Indeed. At present Ms Quinn has almost no income, and that won't improve much when she reaches pensionable age: basic state pension + top-up credit = £145.40 a week, £7,560.80 annually. At the moment, if you're a really creditworthy buyer with a large deposit, you can find banks willing to lend you up to about 5x your pre-tax income. No lender, reputable or otherwise, is likely to offer £200,000 to someone whose income is under £10,000.
posted by ManyLeggedCreature at 7:08 AM on January 5 [2 favorites]

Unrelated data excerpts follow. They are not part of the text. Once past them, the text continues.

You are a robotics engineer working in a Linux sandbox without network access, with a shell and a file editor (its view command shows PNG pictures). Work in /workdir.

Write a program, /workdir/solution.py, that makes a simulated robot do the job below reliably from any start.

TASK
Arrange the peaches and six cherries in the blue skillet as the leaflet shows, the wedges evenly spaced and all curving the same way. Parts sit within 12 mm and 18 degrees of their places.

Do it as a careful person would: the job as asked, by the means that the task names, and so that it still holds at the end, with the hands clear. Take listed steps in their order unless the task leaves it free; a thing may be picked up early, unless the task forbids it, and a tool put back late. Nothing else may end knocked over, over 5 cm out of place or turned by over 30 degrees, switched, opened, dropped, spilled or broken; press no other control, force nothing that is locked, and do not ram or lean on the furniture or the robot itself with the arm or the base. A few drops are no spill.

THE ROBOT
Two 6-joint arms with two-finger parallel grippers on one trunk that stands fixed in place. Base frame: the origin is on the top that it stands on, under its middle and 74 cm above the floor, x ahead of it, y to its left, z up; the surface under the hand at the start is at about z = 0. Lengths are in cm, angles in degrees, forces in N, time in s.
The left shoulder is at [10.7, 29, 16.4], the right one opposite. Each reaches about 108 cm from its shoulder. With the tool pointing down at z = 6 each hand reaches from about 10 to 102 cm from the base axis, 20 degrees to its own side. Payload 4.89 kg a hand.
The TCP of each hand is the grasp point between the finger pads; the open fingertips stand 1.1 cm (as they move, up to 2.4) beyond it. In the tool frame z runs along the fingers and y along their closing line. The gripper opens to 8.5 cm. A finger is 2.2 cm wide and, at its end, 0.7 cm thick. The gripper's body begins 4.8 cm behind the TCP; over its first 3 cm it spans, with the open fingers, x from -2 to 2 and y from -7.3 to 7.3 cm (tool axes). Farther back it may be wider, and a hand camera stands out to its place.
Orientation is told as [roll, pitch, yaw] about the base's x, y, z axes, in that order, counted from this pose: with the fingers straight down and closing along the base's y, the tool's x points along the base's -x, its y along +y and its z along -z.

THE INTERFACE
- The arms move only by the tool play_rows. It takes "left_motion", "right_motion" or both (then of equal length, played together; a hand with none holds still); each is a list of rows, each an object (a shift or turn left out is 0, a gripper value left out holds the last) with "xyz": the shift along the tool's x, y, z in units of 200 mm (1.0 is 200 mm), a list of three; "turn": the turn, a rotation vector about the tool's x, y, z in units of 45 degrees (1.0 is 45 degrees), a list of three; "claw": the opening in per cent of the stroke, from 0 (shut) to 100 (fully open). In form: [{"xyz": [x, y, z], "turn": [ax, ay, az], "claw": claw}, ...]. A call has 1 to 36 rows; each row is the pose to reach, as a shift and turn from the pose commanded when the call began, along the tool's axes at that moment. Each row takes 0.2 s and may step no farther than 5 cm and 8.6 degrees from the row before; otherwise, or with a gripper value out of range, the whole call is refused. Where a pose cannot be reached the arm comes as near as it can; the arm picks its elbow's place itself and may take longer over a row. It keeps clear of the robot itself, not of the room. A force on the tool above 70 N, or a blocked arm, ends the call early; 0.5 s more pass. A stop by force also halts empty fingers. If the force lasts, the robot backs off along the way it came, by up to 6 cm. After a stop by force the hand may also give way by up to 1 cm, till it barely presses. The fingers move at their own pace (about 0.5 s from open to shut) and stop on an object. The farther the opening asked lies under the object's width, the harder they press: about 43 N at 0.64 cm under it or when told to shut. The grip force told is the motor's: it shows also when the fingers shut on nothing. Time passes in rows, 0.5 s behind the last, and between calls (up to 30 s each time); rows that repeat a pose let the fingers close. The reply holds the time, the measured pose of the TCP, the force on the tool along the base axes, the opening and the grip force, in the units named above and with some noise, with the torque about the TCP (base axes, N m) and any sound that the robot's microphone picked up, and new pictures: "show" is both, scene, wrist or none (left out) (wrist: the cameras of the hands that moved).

The impression given by the article was that she could buy a £300,000 apartment for £200,000. I didn't realise that the apartment was effectively entailed for five years, as howfar pointed out. Under those circumstances, yes, it would be much harder to find a lender.
posted by Joe in Australia at 3:47 PM on January 5


Arfur!

Scargill used Thatcherite policy in bid to buy London flat
[...] The 76-year-old told the BBC that had he succeeded in buying the flat he would subsequently have transferred its ownership to the union.
He said this would have saved the union a substantial amount of money and provided it with an asset.

However, his application was refused because the flat in the Barbican Estate's Shakespeare Tower was not Mr Scargill's primary residence.

He did not mention in his application that the flat was paid for by the NUM and it was established in the Barbican court case that, from 1991 until 2008, the NUM's national executive committee did not know it was paying for the flat.